Quando o Cruzeiro perdeu um jogo do Mundial-1950
Equipa do Rio Grande do Sul entrou para a história por… ter a sua sede próxima do Estádio dos Eucaliptos, onde Suíça e México iam fazer o último jogo do grupo 1 do Mundial. As duas equipavam de vermelho e não tinham alternativa. A solução foi recorrer às listas azuis do Cruzeiro.
Outros tempos, outros hábitos
Foi o primeiro Mundial depois da guerra e a profissionalização do futebol, como é hoje vista, não passava de um sonho distante. As prioridades eram outras e não havia as mesmas regulamentações ao nível dos equipamentos. Cada equipa defendia as suas cores e não estava preparada para eventuais impasses que pudessem surgir.

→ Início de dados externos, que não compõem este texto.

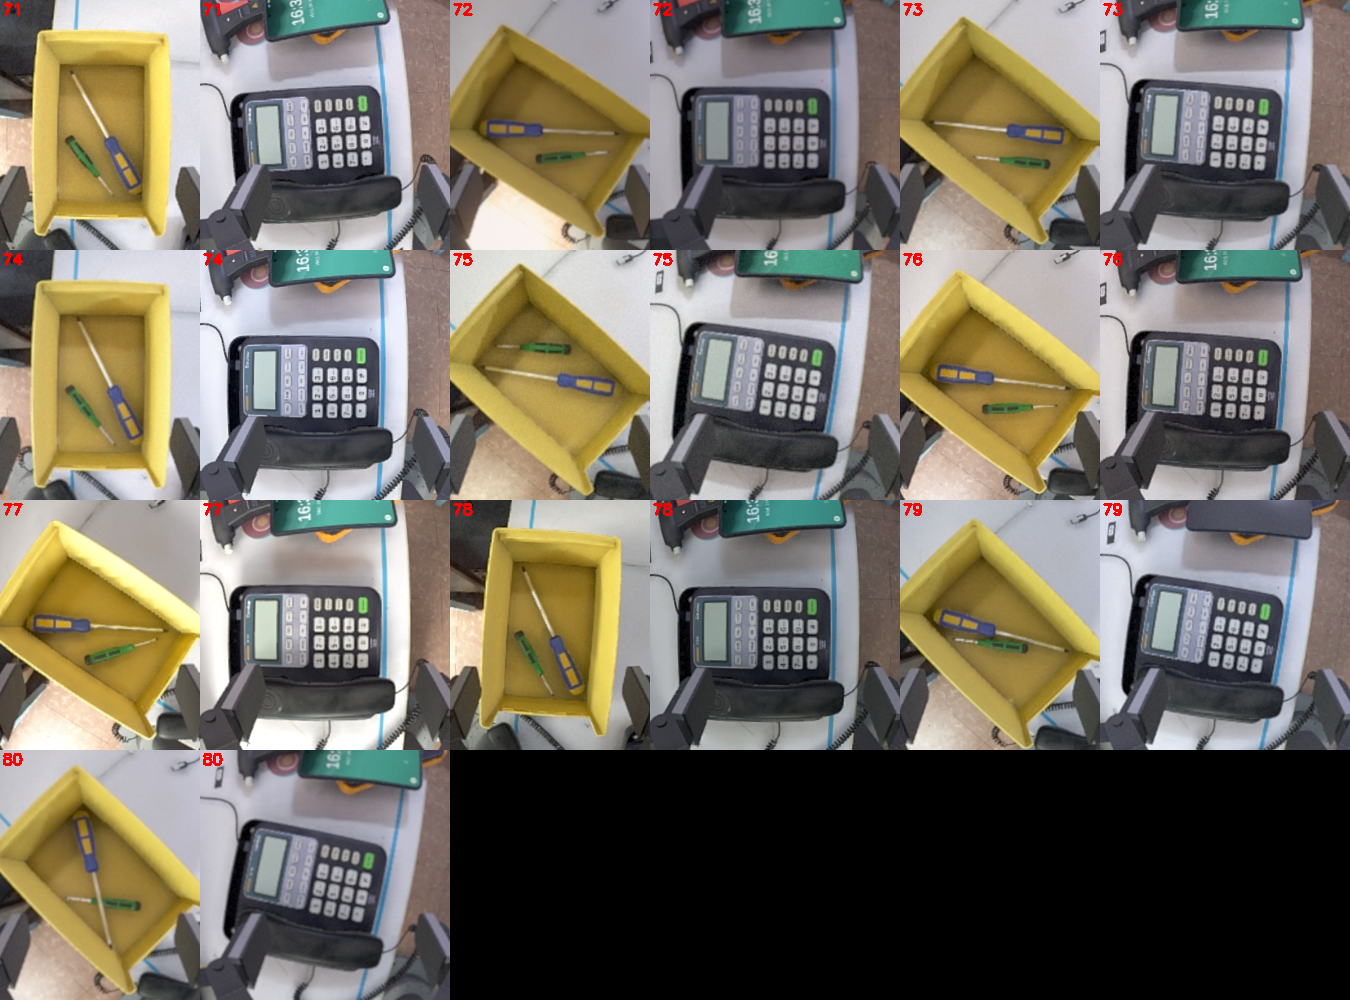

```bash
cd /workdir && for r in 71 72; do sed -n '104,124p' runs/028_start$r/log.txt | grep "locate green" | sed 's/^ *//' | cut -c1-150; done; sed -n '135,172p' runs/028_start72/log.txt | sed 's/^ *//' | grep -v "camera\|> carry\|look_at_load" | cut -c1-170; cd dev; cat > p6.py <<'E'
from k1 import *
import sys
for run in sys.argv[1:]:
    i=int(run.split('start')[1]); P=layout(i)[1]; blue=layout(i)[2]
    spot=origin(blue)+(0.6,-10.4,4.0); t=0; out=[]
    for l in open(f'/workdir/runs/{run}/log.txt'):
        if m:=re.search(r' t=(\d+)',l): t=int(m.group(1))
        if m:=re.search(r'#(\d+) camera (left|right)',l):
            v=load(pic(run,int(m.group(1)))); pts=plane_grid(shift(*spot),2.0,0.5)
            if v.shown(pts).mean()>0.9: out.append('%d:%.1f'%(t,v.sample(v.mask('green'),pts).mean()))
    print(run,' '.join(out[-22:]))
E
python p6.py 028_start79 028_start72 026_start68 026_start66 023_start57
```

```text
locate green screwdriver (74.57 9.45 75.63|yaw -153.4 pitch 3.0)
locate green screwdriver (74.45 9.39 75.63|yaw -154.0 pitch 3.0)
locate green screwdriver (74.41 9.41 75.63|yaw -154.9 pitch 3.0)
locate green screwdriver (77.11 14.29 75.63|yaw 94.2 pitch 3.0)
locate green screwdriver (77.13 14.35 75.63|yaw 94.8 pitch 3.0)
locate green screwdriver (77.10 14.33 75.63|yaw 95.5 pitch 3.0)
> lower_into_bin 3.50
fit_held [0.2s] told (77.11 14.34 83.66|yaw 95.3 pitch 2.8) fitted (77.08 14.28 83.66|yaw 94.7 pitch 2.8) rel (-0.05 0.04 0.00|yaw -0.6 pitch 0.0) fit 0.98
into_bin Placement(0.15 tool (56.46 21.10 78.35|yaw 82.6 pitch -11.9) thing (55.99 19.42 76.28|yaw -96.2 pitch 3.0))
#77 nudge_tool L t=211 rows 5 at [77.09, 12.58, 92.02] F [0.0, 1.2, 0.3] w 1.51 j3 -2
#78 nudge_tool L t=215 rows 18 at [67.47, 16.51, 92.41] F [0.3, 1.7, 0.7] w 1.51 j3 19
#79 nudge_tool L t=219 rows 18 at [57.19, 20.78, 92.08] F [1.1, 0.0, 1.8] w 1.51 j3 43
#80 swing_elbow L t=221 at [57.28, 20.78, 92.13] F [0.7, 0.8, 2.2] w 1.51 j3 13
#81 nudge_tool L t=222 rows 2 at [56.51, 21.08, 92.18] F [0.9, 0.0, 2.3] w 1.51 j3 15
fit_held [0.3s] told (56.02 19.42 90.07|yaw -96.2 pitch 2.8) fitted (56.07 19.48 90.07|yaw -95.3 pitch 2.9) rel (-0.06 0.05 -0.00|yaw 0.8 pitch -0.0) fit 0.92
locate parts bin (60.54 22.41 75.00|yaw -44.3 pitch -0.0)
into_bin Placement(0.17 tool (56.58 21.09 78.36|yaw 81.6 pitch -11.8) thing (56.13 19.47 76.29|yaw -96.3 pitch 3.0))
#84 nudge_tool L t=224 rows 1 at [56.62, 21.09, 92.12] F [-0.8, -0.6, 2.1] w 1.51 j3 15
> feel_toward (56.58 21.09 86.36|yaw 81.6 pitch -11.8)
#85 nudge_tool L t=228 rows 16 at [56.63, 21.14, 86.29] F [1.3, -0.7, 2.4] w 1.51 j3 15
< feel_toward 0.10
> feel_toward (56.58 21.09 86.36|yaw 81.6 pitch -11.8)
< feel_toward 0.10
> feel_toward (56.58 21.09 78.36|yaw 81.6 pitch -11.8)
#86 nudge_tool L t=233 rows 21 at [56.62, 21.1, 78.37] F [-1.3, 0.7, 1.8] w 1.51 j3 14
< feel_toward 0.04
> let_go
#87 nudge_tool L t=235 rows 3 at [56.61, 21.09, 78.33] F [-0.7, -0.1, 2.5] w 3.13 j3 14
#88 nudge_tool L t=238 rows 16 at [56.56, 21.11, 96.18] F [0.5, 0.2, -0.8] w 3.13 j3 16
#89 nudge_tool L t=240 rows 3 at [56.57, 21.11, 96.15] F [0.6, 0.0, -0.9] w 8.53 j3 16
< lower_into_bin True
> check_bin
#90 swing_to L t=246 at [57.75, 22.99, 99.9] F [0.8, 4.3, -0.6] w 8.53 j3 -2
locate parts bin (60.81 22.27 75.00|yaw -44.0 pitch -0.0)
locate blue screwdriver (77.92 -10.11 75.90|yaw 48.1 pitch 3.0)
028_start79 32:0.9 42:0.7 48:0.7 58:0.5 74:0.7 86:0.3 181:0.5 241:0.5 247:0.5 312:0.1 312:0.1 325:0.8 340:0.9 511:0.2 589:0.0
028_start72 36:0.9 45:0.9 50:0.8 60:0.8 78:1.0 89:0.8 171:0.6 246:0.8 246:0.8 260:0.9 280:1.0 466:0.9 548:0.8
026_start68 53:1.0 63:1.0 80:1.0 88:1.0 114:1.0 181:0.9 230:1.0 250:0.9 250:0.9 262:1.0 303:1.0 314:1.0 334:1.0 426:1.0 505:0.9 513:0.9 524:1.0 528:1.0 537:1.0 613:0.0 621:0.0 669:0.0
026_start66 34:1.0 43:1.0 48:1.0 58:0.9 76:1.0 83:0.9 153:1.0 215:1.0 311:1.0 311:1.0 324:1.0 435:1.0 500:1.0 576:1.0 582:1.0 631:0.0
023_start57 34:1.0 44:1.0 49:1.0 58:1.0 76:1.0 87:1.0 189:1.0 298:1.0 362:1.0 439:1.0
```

Não havia obrigação de haver equipamentos com tons diferentes. Não havia obrigação de as costas terem uma só cor para facilitar a visualização do número. Não havia nada, basicamente. Apenas a vontade de entrar em campo, jogar onze contra onze e fazer o melhor possível pelo escudo e país que se representava.
Suíça e México tiveram pouco sucesso na fase final do Brasil-1950. Integrados no grupo 1 com Brasil e Jugoslávia, partiam como outsiders e os resultados das duas primeiras jornadas comprovaram isso mesmo: duas derrotas para o México, uma derrota e um surpreendente empate (com o Brasil) para a Suíça.
A 2 de julho, quando se defrontaram no Estádio dos Eucaliptos em Porto Alegre, o destino estava traçado. O Brasil vencera a Jugoslávia na véspera e tinha garantido o apuramento para o quadrangular final. Era o típico jogo para cumprir calendário.
Dificuldade inesperada
Não foi preciso esperar pelo dia do jogo para responsáveis mexicanos e helvéticos perceberem que ia haver um problema grande: as duas equipas equipavam de vermelho. À boa maneira de resolver problemas em cima do joelho, a Confederação Brasileira de Desportos reuniu com os responsáveis das duas seleções e realizou um sorteio (moeda ao ar) para definir quem poderia jogar com o seu equipamento tradicional.
Quem perdesse, teria de arranjar uma solução, muito provavelmente numa equipa da região. Na verdade, foi quem ganhou. A moeda sorriu aos mexicanos mas, embalados pela boa disposição, decidiram oferecer essa honra aos suíços e foram à procura de um equipamento diferente.
Havia duas opções: o do Internacional, com quem tinham estado numa grande churrascada dois dias antes, ou o do Cruzeiro (o do Rio Grande do Sul e não o mais famoso, de Belo Horizonte), com quem tinham passado a tarde da véspera a ouvir o relato do Brasil-Jugoslávia.
Na altura da decisão, o fator de desequilíbrio foi a proximidade. A sede do Cruzeiro estava mais próxima e seria mais fácil ir lá buscar os equipamentos com listas azuis, a fazer lembrar o FC Porto, para entrar em campo com a Suíça.
Um jogo com pouca história
A Suíça venceu 2-1. Bader (10’) e Antenen (44’) marcaram na primeira parte e de pouco valeu o golo dos mexicanos praticamente em cima do minuto final (89’). E se o facto de o México alinhar com as cores do Cruzeiro, clube que estava a menos de duas semanas de celebrar o 37.º aniversário, poderia ter sido visto como um chamariz curioso para os adeptos, a receita do encontro provou precisamente o contrário: os 94700… cruzeiros representaram o encaixe mais baixo de todos os 22 jogos da fase final.
O momento não foi o primeiro nem o último na história das fases finais. Em 1934, a Áustria entrou em campo com a camisola do Nápoles no jogo de atribuição do terceiro e quarto lugares contra a Alemanha Nazi. Perdeu. Já em 1978 foi a vez de a seleção francesa jogar com as cores do Kimberley no triunfo sobre a Hungria por 2-1.
Para o Cruzeiro, porém, esta é uma das histórias recordadas com mais carinho. Para um clube com um palmarés modesto – campeão gaúcho em 1929 – e que apenas em 2011 conseguiu regressar ao campeonato estadual depois de uma ausência de 32 anos, «jogar» um Mundial foi especial.
É uma das principais bandeiras do clube, a par com ter sido o primeiro a criar escalões de formação e o primeiro clube brasileiro a fazer uma digressão pela Europa, em 1953, onde defrontou equipas como o Real Madrid e a Lazio.